In telling her life story, Weaver is the more furiously upbeat of the two, and it is not long before the strain begins to show, particularly when it comes to events that it would be very difficult for anyone to be upbeat about. She reveals how she was regularly abused, from the age of seven, by a friend of the family, until she summoned up the courage five years later to threaten him by saying that it had to stop or she would tell. It did stop and, for the most part, she didn’t tell. ‘Apart from confiding in a few close friends, I’ve kept it secret for more than fifty years, even from my parents, my brother and my son.’ And then, having raised the subject, she drops it just as quickly, with the curious observation that ‘it shall remain within the pages of this book’.
Weaver is indeed lots of characters, and here they jostle one another for space. She is a self-confessed luvvie – ‘I love her’, she says of someone who has a walk-on part, and ‘I love her’ again, only two paragraphs later, this time of the producer Margaret Fink. But it isn’t as simple as that. When Fink keeps her waiting for a prearranged meeting, and then cries off, it is clear that Weaver still feels hurt and resentful, years after the incident. Her affection for her immediate family – parents, brother, son – is clear and unequivocal, but it would take forensic skills of a high order to work out exactly what is being said about some of the key figures in her professional and personal life, and whether she resents or admires them, loves them or hates them. Weaver would doubtless say that that’s the way it is, and doubtless it is, but it makes for a bumpy read and an impression of sassiness uncomfortably at odds with self-doubt.

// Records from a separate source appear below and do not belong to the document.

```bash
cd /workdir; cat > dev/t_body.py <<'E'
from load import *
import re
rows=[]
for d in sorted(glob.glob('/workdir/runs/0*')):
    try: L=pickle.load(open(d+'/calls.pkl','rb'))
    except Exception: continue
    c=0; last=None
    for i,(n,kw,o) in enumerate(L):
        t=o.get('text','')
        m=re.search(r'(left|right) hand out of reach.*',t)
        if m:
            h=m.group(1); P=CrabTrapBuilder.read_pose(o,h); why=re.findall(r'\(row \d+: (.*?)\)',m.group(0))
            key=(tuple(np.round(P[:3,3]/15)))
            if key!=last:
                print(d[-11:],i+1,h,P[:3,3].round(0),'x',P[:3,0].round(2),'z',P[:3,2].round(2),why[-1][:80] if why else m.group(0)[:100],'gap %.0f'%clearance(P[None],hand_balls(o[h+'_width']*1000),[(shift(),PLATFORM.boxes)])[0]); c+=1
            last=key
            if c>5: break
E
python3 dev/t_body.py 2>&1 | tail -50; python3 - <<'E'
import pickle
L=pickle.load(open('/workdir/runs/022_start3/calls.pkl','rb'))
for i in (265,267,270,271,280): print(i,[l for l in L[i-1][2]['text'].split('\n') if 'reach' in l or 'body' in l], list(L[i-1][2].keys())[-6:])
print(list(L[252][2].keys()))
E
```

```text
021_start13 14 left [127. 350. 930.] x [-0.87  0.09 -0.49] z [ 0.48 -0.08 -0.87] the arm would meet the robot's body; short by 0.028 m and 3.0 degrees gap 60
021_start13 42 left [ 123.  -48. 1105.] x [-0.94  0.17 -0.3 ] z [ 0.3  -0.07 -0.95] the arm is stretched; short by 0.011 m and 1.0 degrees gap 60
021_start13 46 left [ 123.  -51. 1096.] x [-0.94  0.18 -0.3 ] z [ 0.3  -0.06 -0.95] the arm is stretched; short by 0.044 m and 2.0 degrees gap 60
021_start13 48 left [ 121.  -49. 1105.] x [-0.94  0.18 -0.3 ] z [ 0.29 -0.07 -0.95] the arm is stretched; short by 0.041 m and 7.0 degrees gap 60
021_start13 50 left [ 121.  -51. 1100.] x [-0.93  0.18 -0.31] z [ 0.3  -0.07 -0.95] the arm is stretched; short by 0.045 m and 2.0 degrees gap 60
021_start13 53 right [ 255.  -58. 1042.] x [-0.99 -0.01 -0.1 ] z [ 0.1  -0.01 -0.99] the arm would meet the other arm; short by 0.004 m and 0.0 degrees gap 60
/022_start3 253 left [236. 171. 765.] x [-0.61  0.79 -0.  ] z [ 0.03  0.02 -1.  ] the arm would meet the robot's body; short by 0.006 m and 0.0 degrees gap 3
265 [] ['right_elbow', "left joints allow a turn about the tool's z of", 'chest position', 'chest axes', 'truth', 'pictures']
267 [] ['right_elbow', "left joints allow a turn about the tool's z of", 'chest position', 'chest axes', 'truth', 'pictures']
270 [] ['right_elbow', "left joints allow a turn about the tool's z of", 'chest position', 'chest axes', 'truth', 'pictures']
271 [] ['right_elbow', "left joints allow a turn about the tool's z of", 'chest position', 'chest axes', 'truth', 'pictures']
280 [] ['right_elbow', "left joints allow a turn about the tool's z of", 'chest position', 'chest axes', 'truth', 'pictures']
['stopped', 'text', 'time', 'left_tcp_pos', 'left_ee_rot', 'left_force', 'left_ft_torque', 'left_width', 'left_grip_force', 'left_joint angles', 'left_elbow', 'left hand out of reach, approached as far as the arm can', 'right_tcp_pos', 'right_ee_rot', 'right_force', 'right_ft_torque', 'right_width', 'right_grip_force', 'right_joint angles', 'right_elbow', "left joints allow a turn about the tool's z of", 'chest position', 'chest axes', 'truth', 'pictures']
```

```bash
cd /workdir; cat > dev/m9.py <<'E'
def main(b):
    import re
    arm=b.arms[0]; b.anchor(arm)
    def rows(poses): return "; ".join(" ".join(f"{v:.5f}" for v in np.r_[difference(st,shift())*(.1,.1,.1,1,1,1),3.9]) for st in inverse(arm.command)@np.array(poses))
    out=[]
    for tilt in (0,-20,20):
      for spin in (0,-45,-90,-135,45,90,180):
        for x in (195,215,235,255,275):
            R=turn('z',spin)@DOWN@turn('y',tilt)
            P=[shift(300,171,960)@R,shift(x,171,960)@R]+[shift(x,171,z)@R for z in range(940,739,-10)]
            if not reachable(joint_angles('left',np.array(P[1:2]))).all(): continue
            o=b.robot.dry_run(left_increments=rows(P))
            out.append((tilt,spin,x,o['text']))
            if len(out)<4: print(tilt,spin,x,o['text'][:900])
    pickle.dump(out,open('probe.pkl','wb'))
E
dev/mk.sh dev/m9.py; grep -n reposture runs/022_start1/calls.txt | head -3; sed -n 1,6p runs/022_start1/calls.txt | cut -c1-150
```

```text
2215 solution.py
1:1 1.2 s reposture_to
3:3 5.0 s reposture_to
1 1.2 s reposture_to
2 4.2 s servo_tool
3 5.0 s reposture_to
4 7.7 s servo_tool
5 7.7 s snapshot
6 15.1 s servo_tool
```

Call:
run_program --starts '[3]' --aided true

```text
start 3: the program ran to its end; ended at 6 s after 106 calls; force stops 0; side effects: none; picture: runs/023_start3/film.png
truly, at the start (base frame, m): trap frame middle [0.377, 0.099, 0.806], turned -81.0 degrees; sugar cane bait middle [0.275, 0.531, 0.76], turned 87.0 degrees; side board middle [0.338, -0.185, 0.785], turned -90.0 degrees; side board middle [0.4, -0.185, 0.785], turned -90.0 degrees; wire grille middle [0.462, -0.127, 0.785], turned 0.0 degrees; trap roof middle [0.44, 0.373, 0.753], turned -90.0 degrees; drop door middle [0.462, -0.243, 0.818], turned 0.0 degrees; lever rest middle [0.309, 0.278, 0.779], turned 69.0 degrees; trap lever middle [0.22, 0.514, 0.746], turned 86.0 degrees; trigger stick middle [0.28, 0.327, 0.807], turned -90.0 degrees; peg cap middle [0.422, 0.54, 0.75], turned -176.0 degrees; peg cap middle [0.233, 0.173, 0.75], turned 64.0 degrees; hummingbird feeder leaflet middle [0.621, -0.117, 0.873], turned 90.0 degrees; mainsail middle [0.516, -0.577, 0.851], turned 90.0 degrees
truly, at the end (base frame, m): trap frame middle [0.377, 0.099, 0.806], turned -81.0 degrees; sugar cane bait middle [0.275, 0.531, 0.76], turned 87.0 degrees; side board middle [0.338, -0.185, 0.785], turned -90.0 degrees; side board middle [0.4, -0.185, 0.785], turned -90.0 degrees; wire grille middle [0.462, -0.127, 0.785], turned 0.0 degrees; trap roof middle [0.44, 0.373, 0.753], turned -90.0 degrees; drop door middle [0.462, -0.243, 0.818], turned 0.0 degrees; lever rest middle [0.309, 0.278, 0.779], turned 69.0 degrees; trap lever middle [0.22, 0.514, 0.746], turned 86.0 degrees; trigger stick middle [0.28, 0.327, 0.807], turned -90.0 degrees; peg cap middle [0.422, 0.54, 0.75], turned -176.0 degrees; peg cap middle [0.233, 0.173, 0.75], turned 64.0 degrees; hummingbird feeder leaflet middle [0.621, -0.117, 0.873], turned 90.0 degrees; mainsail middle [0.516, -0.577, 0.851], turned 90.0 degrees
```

There is a history to be written of Australian performance in the 1960s and 1970s, in which Brown and Weaver, for whom these decades were crucial in building their careers and reputations, will have leading parts. It was a time of remarkable energy and inventiveness, with revue and music hall, film, television and theatre all sparking off one another. Both these memoirs provide glimpses into that world, but the anecdotes don’t really join up, so that what was so special about it, and why its influence is still being felt, remain disappointingly elusive.